/MLOD

code for 3D object detector MLOD

Primary LanguagePython

Multi-view Labelling Object Detector

This repository contains the implementation of our Multi-View 3D Object Detection Based on Robust Feature Fusion Method. This codes are modified from AVOD.

MLOD: A multi-view 3D object detection based on robust feature fusion method

Jian Deng, Krzysztof Czarnecki

Getting Started

Implemented and tested on Ubuntu 16.04, Python 3.5 and Tensorflow 1.9.0.

Add MLOD to PYTHONPATH

# From MLOD/
export PYTHONPATH=$PYTHONPATH:`pwd`:`pwd`/MLOD

or, you can add it to your ~/.bashrc file.

Protobuf Compilation

Compile the the Protobuf libraries through the following script:

# From top level mlod folder
sh mlod/protos/run_protoc.sh

Alternatively, you run protoc command directly:

# From top level mlod folder
protoc mlod/protos/*.proto --python_out=.

Training

Dataset

To train on Kitti Dataset, download the data and place it inside home dir:

# Kitti Dataset
~/Kitti

Mini-batch Generation

The training data needs to be pre-processed to generate mini-batches. These mini-batches include the anchors the network trains on.

# Run pre-processing
python MLOD/scripts/preprocessing/gen_mini_batches.py

To configure the mini-batches, you can modify mlod/configs/mb_preporcessing/rpn_class.config. You also need to select the class you want to train on. Inside the gen_mini_batches.py select what class to process. By default it processes Car and people classes, where the flag process_class is set to True. The People class includes both Pedestrian and Cyclists. You can also generate mini-batches for a single class such as Pedestrian only.

Note: This script does parallel processing with x number of processes for faster processing. This can also be disabled inside the script.

Once this script is done, you should now have the following folder inside mlod:

# Mini-batches
cd mlod/data; ls
label_clusters mini_batches

Training Configuration

There are sample configuration files for training inside mlod/configs. Rename the config file to your experiment name and make sure the name matches the checkpoint_name: 'mlod_fpn_car' entry inside your config.

Run Trainer

To start training, run the following:

python mlod/experiments/models/run_training.py --pipeline_config=mlod/configs/mlod_fpn_car.config

(Optional) You can specify the gpu device you want to run it on by adding --device='0' to the command above.

Run Evaluator

To start evaluation, run the following:

python mlod/experiments/models/run_evaluation.py --pipeline_config=mlod/configs/mlod_fpn_car.config

The evaluator has two main modes, you can either evaluate a single checkpoint, a list of indices of checkpoints, or repeatedly. By default, the evaluator is design to be ran in parallel with the trainer to repeatedly evaluate checkpoints. This can be configured inside the same config file (look for eval_config entry).

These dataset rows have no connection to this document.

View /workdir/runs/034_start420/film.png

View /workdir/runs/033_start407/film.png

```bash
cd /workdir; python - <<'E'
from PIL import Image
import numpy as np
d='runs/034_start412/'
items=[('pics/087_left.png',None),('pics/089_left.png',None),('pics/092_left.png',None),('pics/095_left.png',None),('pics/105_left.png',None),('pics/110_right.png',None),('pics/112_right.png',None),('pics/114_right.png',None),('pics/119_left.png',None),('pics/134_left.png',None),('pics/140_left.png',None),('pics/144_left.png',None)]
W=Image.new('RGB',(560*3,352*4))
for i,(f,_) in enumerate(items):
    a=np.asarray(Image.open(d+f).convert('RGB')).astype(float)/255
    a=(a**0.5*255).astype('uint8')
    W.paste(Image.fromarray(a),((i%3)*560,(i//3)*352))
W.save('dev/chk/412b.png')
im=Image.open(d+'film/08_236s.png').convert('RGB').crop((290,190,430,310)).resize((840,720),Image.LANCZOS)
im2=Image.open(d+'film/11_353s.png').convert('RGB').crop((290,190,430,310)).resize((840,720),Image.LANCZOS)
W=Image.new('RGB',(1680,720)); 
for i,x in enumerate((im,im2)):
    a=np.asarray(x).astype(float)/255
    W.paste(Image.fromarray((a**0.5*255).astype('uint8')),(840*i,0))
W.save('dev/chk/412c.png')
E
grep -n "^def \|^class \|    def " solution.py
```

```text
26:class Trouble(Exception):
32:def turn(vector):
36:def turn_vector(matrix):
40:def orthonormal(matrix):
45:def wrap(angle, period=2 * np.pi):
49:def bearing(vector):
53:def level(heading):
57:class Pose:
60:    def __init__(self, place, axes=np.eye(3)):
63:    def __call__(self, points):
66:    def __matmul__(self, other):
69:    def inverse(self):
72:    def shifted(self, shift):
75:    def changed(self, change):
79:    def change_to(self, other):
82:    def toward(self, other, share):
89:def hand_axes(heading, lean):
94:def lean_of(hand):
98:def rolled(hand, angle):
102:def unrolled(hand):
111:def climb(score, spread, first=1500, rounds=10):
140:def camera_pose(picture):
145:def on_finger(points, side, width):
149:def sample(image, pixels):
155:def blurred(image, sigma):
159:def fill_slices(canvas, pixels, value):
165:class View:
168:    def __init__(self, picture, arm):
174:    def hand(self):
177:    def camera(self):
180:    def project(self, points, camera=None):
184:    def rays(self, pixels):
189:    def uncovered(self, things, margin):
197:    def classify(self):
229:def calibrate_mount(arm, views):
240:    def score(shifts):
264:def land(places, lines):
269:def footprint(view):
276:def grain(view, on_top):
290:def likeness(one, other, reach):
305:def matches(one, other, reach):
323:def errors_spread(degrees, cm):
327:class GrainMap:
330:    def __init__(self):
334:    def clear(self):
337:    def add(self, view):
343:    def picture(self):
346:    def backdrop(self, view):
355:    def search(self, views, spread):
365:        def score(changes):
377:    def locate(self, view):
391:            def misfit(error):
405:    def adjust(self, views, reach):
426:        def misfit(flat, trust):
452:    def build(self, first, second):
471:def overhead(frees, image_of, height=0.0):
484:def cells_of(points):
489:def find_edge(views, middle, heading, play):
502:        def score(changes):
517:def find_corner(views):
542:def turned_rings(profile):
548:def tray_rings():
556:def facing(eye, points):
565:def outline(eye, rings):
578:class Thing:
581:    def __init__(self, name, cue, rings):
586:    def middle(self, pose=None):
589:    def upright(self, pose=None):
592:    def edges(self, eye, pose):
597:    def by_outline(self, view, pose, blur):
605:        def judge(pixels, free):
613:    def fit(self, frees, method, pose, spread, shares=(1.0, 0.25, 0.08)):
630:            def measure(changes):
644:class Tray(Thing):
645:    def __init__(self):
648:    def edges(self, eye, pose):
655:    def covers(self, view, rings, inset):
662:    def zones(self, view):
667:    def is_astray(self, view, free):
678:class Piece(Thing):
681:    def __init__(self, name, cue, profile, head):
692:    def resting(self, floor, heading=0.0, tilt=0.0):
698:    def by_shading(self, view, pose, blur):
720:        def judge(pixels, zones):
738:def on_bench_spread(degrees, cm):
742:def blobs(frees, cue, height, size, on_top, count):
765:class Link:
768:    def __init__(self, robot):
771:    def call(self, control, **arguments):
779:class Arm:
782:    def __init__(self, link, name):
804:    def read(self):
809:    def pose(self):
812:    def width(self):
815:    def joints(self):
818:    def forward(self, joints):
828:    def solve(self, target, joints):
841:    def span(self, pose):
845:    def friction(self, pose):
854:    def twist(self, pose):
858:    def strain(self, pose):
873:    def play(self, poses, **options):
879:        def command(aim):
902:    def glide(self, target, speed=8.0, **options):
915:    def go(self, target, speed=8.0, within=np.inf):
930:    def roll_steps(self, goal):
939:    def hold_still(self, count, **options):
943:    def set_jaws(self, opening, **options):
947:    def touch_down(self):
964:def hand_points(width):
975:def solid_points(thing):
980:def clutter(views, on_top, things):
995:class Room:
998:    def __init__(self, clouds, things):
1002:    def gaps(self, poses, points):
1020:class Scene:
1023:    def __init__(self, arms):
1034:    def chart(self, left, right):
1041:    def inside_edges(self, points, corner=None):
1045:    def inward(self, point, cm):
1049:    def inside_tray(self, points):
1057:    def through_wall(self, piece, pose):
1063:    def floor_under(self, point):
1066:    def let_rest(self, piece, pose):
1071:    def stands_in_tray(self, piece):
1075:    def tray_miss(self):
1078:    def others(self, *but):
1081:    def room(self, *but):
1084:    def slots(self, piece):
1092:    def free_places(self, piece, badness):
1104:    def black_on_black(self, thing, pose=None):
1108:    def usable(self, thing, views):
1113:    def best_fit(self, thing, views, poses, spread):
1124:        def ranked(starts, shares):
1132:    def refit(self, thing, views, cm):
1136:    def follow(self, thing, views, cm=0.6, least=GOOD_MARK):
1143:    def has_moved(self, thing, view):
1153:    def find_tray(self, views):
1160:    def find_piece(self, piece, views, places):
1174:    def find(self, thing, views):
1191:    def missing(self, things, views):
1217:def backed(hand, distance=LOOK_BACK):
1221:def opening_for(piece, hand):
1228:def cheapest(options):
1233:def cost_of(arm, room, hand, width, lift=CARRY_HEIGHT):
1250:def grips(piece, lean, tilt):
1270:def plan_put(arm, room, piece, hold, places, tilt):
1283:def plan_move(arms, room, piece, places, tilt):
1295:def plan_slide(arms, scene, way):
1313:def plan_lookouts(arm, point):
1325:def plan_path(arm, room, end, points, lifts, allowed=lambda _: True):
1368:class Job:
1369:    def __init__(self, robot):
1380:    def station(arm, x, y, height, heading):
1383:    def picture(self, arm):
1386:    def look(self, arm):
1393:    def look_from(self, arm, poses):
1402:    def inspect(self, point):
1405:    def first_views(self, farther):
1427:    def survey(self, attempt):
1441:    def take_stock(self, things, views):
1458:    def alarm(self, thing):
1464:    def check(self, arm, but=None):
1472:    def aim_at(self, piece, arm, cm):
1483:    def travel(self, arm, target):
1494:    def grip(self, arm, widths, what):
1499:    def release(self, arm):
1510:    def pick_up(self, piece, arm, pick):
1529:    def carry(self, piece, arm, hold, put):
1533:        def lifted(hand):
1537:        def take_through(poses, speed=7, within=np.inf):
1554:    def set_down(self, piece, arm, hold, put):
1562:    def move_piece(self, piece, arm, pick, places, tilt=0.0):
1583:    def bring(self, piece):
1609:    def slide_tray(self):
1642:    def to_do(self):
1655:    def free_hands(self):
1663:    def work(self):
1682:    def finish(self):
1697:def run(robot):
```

Note: In addition to evaluating the loss, calclulating accuracies etc, the evaluator also runs the kitti native evaluation code. This straightaway starts converting the predictions to Kitti format and calculates the AP for every checkpoint and saves the results inside scripts/offline_eval/results/mlod_fpn_car_results_0.1.txt where 0.1 is the score threshold.

Run Inference

To run inference on the test split, use the following script:

python mlod/experiments/models/run_testing.py --checkpoint_name='mlod_fpn_car' --data_split='test' --ckpt_indices=0

Here you can also use val split. The ckpt_indices here indicates the index of the checkpoint in the list. So say you set the checkpoint_interval inside your config to 1000. That means to evaluate say checkpoint 116000, the index is 116. You can also just set this to -1 where it evaluates the latest checkpoint.

Visualization

All the results should go to mlod/data/outputs.

cd mlod/data/outputs/mlod_fpn_car

Here you should see proposals_and_scores and final_predictions_and_scores results. To visualize these results, you can run demos/show_predictions_2d.py and demos/show_predictions_3d.py. These scripts need to be configured to be ran on your experiments, see the demos/README.md.